A: Within the new data center, data moves from one storage resource to the next based on information life-cycle management policies. ILM is comprised of the policies, processes, practices and tools used to align the business value of information with the most appropriate and cost-effective IT infrastructure from the time information is conceived through its final disposition. Information is aligned with business processes through management of policies and service levels associated with applications, metadata, information and data. Whatever the name, this technique addresses how a company manages data from the point of its creation to its disposal. ILM consists of a number of methodologies, such as problem assessment, socialization - working with business partners to determine data's value - classification and review.
Q: How do issues like data backup, restoration and data protection form part of this picture?
A: Compared to hot areas like security or wireless, data backup and restoration may have seemed like IT's forgotten child - until now. A few years back customers used to ask us, why they have to invest in expensive centralized and automated backup solutions, when most operating systems provided free utilities to backup data. Thanks to enormous data growth, nonstop business operations and increased litigation, the need for electronic data discovery and data retention, has catapulted backup and recovery to IT's head table.

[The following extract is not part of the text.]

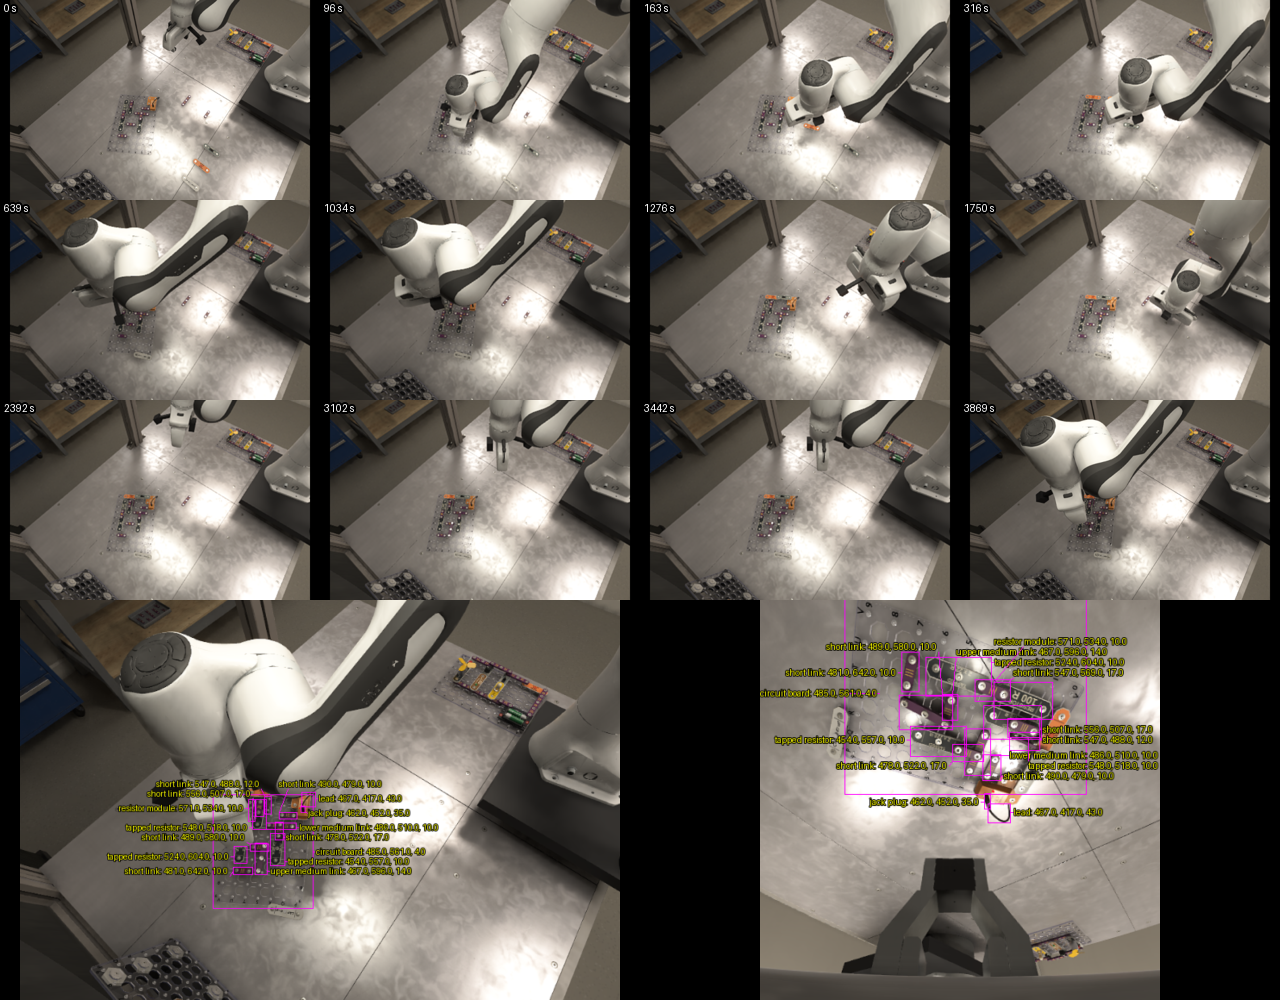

Customers now are more aware of the stringent recovery point (amount of data they can afford to lose) and recovery time objectives (time they can afford to be down) for their applications.
And, reflecting its newfound status, backup and recovery is taking on a more sophisticated, grown-up name: data protection, which encompasses backup, recovery, archiving, retrieval, disaster recovery and business continuity. According to IDC, the back-up, archiving and replication software market will grow from $4.3 b in 2003 to $6.58 b by 2008, representing 54% of storage software expenditures.
While the term "data protection" covers a lot of ground, it's the first four areas - backup, recovery, archiving and retrieval - that are currently of highest interest. Companies now realize they must be able to recover specific pieces of data from financial records, e-mail, instant messaging logs and the like if it's even to be used as evidence in a legal case. The bottom line is backup, restoration and safe archiving of electronic data can no longer be a "hope it works" proposition.
An enterprise class backup and recovery solution is considered as the last line of defense against any disaster and is considered mandatory in any disaster recovery and business continuity plan.
"Planning on a whiteboard will never enable you to test the effect of moving data to a new storage environment. Opt for products from vendors who allow you to plan your changes, understand their impact, test and validate an implementation, document its effects, and maintain an ongoing events analysis."